When I was young, my brothers and I would visit my grandmother's neighbors to watch them feed their pet raccoons. We affectionately referred to them as the raccoon people. They acquired their "pets" after they had found an injured raccoon, fed it and released it into their back yard. They continued to feed the raccoon after its release. It wasn't long before the raccoon people were feeding more than 100 animals.
Once the novelty wore off and they couldn't afford the weekly food bill, the feeding stopped. Dead, starving and diseased raccoons began showing up throughout the community. The raccoons lost their ability to survive in their ecosystem. Good intentions evolved into obligation, which resulted in harm. This was my first lesson in socioeconomics and the effects of a free lunch.
Americans and particularly Alaskans today look to government for not only economic assistance but economic prosperity. This dependence, initiated and perpetuated by politicians over the years, is as dangerous to America's socioeconomic health as the raccoon people were to the raccoons.
Politicians are salespeople, not business people. They are in the business of selling themselves to voters and special interests, not making business decisions. Politicians win elections with money. Politicians obtain money by appeasing special interests, either through pork projects or favorable legislation. It is in the interest of politicians to tax and spend.
Moreover, political priorities compromise good economic policy. This is why governments build bridges and tunnels to nowhere, railroad spurs that nobody wants, and airport terminals simply because they can. This gratuitous spending is justified as economic enhancement of our economy. Unfortunately, it is artificial economic feed that trades short-term economic gain for long-term economic damage.
In Alaska, our politicians are still spending in the face of deficits that they created. We have allocated millions of dollars to straighten tracks for our state railroad, essentially an industry subsidy. Our politicians are debating reinvesting in a private company that has never made a profit. We are lending our state-paid attorneys to a private business. And what intellectual trust ever thought up the idea of our deficit-producing politicians building and running a gas pipeline?
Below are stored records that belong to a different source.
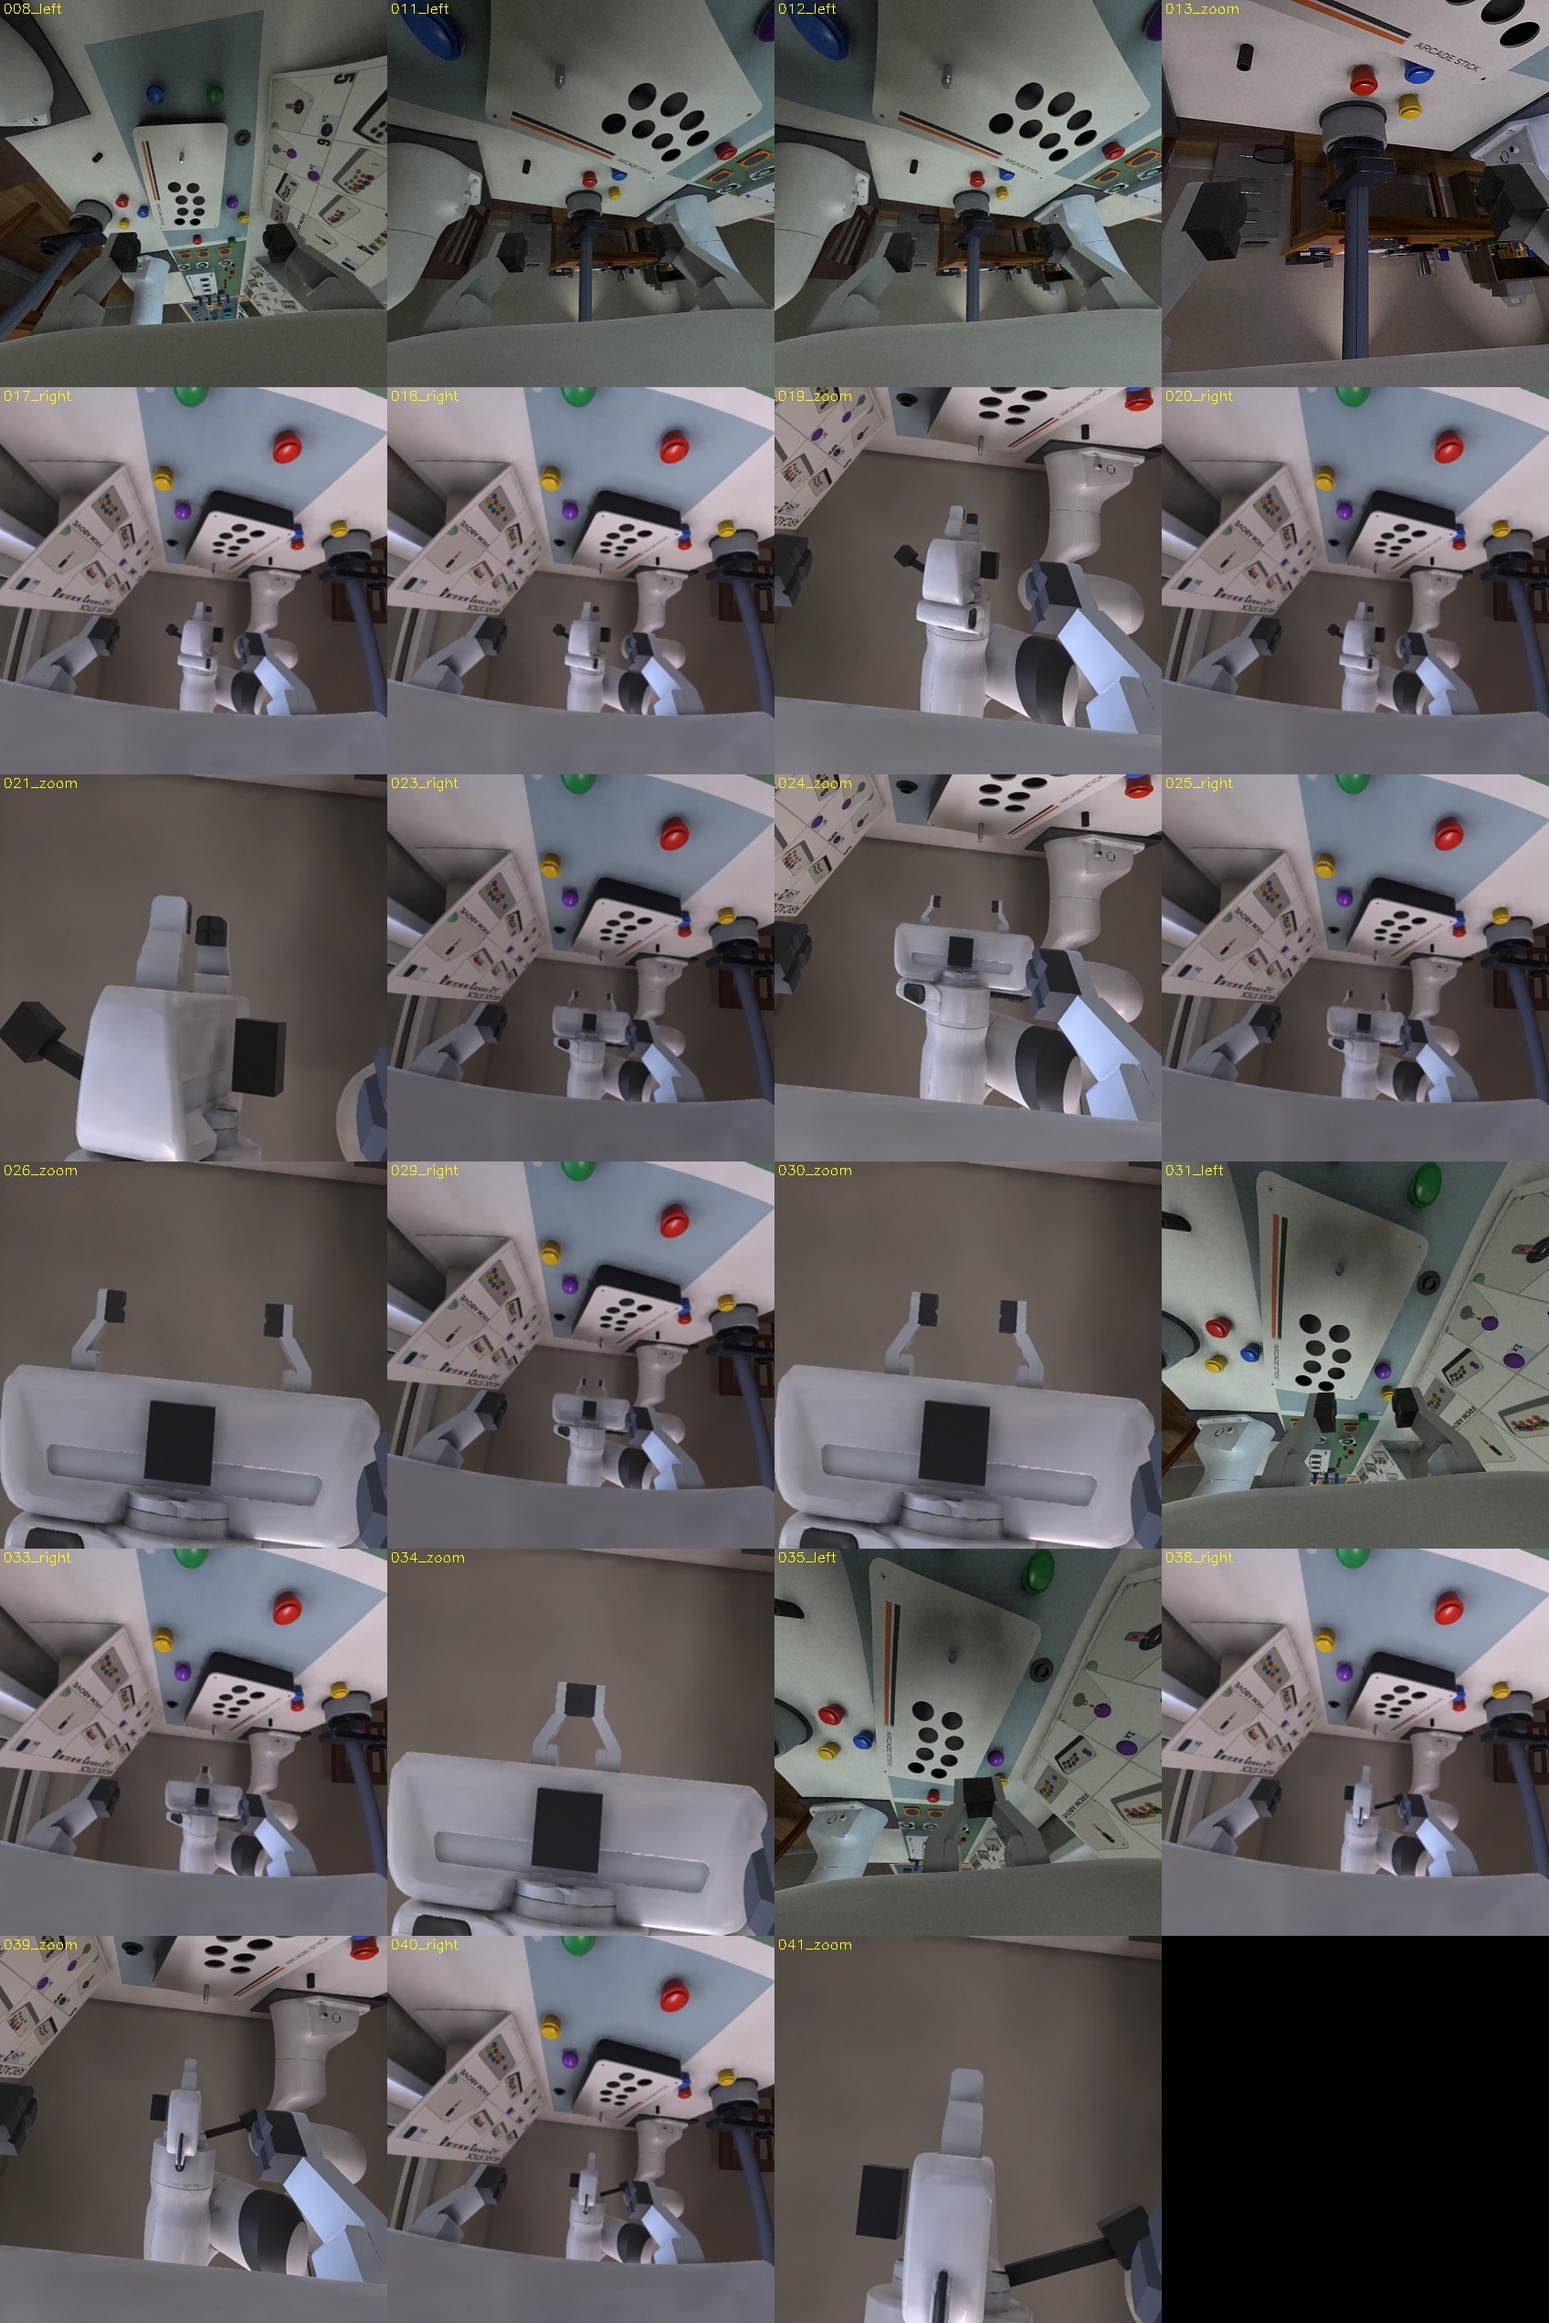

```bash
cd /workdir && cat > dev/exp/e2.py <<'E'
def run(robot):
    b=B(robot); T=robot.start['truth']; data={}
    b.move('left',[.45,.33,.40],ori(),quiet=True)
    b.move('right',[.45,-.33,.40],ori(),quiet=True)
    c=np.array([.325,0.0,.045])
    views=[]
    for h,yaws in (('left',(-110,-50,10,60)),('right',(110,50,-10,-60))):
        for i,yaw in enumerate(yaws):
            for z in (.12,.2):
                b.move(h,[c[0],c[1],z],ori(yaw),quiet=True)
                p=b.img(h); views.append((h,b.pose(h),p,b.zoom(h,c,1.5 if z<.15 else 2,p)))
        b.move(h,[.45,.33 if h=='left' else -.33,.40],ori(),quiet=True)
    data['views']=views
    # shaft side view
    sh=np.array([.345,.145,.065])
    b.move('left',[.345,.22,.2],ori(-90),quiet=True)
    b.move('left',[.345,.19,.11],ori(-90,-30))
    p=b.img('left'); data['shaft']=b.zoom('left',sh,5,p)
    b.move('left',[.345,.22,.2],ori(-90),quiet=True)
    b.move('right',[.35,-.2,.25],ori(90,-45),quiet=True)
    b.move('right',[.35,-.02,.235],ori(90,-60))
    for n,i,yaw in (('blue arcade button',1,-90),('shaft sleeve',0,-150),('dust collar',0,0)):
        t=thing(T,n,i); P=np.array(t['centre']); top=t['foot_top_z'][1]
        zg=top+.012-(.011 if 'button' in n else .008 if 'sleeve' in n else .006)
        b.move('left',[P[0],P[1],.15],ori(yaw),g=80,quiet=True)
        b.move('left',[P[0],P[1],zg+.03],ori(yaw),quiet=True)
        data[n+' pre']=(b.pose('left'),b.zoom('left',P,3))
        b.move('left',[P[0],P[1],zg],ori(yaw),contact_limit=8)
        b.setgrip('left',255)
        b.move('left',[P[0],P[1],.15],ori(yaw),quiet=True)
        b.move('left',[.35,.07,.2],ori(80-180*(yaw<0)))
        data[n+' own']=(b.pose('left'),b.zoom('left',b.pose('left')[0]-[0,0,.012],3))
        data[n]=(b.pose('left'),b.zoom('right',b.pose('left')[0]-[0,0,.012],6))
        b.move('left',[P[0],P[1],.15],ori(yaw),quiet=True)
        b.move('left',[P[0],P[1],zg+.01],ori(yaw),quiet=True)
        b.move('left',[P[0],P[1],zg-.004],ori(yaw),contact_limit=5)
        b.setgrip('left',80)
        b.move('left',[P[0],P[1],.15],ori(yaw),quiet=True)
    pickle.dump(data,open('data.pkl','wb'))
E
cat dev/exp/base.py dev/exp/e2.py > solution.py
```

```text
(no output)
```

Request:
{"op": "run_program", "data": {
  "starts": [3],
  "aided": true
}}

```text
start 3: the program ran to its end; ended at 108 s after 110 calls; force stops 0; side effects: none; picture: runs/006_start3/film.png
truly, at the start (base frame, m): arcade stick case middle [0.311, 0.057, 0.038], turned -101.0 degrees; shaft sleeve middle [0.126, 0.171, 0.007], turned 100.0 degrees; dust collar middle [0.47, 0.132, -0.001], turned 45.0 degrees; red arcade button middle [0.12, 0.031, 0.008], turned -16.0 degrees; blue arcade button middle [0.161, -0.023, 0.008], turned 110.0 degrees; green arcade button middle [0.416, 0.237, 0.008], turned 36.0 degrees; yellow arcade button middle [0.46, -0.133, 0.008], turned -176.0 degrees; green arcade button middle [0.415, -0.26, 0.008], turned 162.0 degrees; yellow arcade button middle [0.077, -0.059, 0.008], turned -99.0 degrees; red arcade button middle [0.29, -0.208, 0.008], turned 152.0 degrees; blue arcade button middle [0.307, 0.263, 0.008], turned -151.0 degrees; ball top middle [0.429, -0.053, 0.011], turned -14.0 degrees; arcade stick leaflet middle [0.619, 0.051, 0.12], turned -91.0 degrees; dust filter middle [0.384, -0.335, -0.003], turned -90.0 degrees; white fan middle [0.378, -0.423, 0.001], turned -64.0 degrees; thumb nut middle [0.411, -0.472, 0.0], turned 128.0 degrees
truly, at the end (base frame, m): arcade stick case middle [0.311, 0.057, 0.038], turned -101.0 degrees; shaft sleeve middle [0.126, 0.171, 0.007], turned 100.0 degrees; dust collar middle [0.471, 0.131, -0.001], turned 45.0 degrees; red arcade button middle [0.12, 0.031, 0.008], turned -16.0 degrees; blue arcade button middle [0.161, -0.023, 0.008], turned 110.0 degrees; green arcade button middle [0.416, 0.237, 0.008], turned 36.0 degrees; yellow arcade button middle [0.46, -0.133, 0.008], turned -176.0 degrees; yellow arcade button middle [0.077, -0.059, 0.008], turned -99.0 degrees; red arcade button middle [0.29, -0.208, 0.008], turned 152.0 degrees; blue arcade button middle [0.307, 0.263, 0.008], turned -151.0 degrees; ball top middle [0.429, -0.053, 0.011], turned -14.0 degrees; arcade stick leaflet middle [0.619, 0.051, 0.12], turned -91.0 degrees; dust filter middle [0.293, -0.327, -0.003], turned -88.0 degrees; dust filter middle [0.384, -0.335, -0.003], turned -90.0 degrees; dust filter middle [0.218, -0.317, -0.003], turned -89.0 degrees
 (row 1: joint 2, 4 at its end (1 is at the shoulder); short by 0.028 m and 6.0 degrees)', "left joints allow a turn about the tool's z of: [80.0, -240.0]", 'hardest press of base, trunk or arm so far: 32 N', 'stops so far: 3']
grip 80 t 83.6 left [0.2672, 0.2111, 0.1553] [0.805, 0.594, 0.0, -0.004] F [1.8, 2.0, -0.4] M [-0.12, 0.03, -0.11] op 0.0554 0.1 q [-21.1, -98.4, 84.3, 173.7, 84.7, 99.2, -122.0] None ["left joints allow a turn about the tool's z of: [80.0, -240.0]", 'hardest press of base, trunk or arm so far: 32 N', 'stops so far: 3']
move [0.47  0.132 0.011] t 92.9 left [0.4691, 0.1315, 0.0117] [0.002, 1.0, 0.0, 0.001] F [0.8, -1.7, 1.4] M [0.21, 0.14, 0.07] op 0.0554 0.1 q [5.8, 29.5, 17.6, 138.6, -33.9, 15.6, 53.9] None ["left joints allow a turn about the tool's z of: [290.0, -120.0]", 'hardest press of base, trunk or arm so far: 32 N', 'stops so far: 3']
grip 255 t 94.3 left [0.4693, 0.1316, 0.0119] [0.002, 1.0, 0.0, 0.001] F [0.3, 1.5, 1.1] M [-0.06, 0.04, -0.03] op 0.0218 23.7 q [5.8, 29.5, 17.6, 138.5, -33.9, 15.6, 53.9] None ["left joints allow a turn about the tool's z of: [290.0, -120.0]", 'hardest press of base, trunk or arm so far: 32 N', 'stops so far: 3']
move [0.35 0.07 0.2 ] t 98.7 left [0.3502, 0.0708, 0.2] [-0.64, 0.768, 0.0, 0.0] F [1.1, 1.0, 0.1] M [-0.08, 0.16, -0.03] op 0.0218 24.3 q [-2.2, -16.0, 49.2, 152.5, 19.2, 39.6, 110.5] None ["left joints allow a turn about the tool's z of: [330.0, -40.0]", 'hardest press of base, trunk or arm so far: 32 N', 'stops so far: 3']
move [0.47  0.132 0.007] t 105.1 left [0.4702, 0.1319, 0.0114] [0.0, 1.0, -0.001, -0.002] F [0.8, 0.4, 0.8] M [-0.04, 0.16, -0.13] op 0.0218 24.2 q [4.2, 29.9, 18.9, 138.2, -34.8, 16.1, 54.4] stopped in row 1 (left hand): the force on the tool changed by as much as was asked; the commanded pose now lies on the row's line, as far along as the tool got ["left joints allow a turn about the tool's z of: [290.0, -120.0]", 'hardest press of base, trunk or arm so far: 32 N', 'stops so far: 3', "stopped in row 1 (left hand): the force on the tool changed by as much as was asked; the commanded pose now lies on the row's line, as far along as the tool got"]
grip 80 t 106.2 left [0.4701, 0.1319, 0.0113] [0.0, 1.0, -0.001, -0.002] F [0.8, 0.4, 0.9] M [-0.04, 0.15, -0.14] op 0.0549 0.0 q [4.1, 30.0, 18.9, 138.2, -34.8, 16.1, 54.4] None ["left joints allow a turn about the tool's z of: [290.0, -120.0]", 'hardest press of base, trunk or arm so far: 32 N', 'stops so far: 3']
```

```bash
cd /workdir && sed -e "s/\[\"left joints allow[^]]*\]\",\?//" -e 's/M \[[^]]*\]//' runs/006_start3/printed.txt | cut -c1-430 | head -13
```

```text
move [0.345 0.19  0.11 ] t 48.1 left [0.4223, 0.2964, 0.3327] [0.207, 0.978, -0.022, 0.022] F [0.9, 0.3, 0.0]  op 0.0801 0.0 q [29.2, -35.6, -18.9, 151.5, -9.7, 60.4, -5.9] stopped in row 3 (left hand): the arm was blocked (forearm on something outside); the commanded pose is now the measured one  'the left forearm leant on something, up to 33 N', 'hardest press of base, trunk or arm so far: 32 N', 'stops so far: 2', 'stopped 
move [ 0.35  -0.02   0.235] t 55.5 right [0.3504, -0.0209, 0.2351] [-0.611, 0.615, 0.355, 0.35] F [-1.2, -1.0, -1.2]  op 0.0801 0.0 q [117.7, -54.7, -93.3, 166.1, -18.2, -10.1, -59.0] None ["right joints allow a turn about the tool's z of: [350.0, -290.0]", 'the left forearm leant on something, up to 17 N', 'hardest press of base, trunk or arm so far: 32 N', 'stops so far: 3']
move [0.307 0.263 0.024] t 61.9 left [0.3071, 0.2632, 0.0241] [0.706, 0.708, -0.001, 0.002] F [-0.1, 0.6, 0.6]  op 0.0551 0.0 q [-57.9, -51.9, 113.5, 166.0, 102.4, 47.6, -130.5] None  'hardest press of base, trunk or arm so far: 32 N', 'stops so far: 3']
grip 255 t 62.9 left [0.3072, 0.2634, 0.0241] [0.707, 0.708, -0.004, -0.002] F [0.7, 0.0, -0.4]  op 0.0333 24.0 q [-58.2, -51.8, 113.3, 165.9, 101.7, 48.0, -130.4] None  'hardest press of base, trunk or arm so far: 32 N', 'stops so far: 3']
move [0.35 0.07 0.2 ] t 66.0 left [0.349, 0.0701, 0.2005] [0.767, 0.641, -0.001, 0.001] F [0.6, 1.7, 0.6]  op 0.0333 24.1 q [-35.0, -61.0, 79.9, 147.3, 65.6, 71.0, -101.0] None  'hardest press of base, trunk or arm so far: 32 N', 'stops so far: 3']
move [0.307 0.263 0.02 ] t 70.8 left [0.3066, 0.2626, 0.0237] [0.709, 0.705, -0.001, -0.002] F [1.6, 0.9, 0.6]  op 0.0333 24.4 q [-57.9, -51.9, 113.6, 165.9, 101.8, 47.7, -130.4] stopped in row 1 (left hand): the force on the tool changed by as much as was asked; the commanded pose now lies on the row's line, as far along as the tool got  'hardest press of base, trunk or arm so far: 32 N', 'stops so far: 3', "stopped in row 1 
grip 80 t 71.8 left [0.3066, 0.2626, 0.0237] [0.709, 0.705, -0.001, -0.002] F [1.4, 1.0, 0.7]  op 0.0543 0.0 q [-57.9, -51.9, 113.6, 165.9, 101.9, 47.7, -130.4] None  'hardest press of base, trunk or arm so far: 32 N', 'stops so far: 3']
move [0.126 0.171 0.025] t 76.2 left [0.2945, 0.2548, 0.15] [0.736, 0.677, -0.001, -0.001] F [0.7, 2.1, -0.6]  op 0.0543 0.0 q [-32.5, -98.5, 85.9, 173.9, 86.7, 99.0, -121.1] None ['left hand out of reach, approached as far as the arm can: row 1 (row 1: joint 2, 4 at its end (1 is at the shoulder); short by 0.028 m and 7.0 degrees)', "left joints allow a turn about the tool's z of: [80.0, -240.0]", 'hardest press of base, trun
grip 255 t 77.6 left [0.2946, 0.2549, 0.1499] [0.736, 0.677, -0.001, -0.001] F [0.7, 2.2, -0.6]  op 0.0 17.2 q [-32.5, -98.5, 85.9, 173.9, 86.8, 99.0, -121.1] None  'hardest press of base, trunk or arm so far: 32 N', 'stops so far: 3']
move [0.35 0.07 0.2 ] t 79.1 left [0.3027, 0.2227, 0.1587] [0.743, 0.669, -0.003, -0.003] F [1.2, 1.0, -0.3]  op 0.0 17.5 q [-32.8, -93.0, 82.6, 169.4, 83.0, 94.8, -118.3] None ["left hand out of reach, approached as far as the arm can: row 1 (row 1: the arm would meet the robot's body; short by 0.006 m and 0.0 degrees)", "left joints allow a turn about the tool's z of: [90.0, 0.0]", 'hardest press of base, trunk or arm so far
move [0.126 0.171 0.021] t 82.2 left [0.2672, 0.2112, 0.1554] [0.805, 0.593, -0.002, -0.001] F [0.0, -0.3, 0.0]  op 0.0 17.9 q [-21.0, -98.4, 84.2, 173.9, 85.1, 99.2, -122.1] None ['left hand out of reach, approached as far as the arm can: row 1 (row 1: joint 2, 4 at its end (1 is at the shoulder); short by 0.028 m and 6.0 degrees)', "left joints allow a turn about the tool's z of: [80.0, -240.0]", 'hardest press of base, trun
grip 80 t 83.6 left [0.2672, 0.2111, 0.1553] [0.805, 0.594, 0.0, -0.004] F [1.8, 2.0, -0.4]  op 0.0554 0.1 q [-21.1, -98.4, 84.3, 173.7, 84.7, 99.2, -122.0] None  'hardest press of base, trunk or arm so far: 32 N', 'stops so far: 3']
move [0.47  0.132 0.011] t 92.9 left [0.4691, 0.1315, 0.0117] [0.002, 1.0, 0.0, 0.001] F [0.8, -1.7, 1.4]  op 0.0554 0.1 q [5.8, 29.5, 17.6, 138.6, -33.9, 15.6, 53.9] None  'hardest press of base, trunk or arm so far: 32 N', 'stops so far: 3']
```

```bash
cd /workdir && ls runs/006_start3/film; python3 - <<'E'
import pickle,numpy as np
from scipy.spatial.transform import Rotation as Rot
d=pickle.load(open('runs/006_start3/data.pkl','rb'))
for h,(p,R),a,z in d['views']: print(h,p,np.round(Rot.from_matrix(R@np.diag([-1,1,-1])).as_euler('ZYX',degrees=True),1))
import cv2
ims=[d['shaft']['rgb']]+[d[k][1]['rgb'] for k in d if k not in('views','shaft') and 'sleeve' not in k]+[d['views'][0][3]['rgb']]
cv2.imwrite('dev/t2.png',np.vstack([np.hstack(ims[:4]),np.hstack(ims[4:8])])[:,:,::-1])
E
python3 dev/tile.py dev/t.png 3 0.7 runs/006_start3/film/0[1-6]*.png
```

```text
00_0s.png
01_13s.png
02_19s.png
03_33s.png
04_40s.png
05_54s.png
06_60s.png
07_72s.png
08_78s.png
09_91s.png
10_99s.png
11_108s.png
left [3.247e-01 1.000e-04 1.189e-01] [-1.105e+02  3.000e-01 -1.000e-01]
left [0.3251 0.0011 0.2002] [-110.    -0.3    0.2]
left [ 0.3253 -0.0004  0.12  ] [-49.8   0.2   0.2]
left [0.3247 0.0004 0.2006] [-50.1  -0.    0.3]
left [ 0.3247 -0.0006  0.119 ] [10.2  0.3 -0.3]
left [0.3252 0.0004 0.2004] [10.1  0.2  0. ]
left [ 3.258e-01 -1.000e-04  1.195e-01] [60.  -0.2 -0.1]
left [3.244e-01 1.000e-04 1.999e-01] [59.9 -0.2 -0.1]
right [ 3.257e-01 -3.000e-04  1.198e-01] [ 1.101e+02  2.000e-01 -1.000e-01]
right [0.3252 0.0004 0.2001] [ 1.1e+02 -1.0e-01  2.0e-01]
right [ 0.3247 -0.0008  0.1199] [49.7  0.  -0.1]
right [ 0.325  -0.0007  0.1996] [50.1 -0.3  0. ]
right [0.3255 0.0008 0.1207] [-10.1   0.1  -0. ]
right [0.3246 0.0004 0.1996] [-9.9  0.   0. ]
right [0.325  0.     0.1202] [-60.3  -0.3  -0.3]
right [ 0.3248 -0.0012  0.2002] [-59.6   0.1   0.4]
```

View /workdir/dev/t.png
Our politicians should be talking about spending cuts and caps, privatization of certain government functions, and tax-break incentives for private businesses. These policies preserve the economic environment; they don't leach off of it. The private sector invests and creates wealth, not governments. Governments redistribute wealth.
Excessive taxes, regulation and government-mandated costs create barriers to individual economic advancement and entry into markets by start-up businesses. Competition is inhibited. Prices increase. The cost of living increases. The poor get poorer. The purpose of law in America is to maximize liberty and opportunity for all. Overtaxing and overregulation inhibit liberty and opportunity.
Government invasion into our economy results in dependence on it. This dependence creates excessive power in an institution that is neither skilled nor suited to administer. The raccoon people, if they wished to help, should have concentrated on preserving the raccoons' natural environment, not manipulating it. Similarly, our politicians should practice restraint and reject temptations to artificially manipulate it for political gain.
Governments run deficits because there are no consequences to their poor decisions. Alaskans have re-elected almost all of the same politicians who created the fiscal "crisis." We have put Hazlewood back in charge of the ship. Where is the outrage? Where are the consequences for our politicians' failures?
Politicians, however, are not the entire problem. Voters must demand another product. We must demand that government provide only the basic services that the private sector cannot. Voters need to demand results and reject unearned or preferential handouts. Voters need to communicate their demands in order for politicians to satisfy them. We must put politicians into a box where they can do no economic harm. We need to rid ourselves of those who don't perform.
If we act like raccoons, we'll be treated like raccoons.
Bart Tiernan is an adjunct professor at the University of Alaska Anchorage, a commercial airline pilot and an attorney.